Additionally, this study further analyzed fungal communities. Sequencing results indicate (Figure 4A) that a total of 1340 fungal OTUs were identified across all treatments, with 280 shared OTUs (accounting for 20.90%). This indicates that fertilization treatments exert a greater influence on fungal community composition. Analysis of α-diversity (Figure 4B) revealed that Simpson and Shannon indices for soil fungi decreased with increasing organic fertilizer application dosage, while Chao1 and Ace indices showed no significant changes. PCoA analysis of β-diversity revealed (Figure 4C) that samples from different fertilization treatments were largely segregated in the ordination space. This finding indicates that fertilization differences drive differentiation in soil fungal community structure. Increased organic fertilizer application reduced fungal community evenness but had a minor effect on total species richness. Analysis of neutral community models revealed (Figure 4D) that HCF exhibited the highest R2 value, indicating that random processes dominated its community construction and resulted in lower community stability. Meanwhile, HOF demonstrated the largest m value, suggesting this treatment is more conducive to fungal migration and colonization. This result exhibited distinct differences from the response patterns of bacterial communities, indicating that fungi and bacteria employ markedly different ecological strategies and community construction mechanisms when responding to various fertilization treatments.
Figure 4. Effects of combined application of chemical and organic fertilizers on fungal community diversity in tea rhizosphere soil.

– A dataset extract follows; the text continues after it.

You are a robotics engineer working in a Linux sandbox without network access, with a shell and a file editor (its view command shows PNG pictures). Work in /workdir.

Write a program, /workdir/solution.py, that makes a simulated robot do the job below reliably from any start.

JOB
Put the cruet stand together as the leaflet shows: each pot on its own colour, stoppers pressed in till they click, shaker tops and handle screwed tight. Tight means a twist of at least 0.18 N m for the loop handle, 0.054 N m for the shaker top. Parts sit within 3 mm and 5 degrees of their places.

Note: HCF, HTC, HHOC, HTO, and HOF represent chemical fertilizer treatment, 2/3 chemical fertilizer + 1/3 organic fertilizer treatment, 1/2 chemical fertilizer + 1/2 organic fertilizer treatment, 1/3 chemical fertilizer + 2/3 organic fertilizer treatment, and organic fertilizer treatment, respectively. (A) Venn diagram analysis of fungal communities. (B) α-diversity analysis. (C) PCoA analysis of β-diversity. (D) Neutral community model analysis.

3.3. Screening Key Microorganisms Responsible for Significant Changes in C. sinensis Rhizosphere Soil Under Different Fertilization Treatments

Based on the above analysis, this study further screened key microorganisms exhibiting significant changes in the C. sinensis rhizosphere soil following different fertilization treatments. First, the 3581 bacterial OTUs obtained were annotated, identifying a total of 445 bacterial genera. LEfSe analysis (Figure 5A) was performed with the screening criteria set at LDA > 2 and p < 0.05, which identified 125 bacterial genera with significant differences in abundance. Among these, 17 genera exhibited abundance patterns of HCF > HOF > HHOC > HTO > HTC, 43 genera showed HTC > HHOC > HCF > HTO > HOF, 23 genera showed HHOC > HTO > HOF > HCF > HTC, and 42 genera exhibited HOF > HTO > HHOC > HCF > HTC. Additionally, 1340 fungal OTUs were annotated to 319 fungal genera. LEfSe analysis (Figure 5B) revealed 45 fungal genera with significant differences in abundance using LDA > 2 and p < 0.05 as screening criteria. Among these, 18 genera showed abundance patterns of HCF > HTO > HTC > HHOC > HOF, 12 genera exhibited HTC > HCF > HHOC > HTO > HOF, 7 genera followed HHOC > HTO > HCF > HTC > HOF, and 8 genera showed HOF > HHOC > HTO > HTC > HCF. These results demonstrate that different fertilization treatments significantly alter the microbial community structure and abundance in the C. sinensis rhizosphere soil, indicating that fertilization measures exert a significant effect on soil microbial composition, with marked differences being observed among treatments.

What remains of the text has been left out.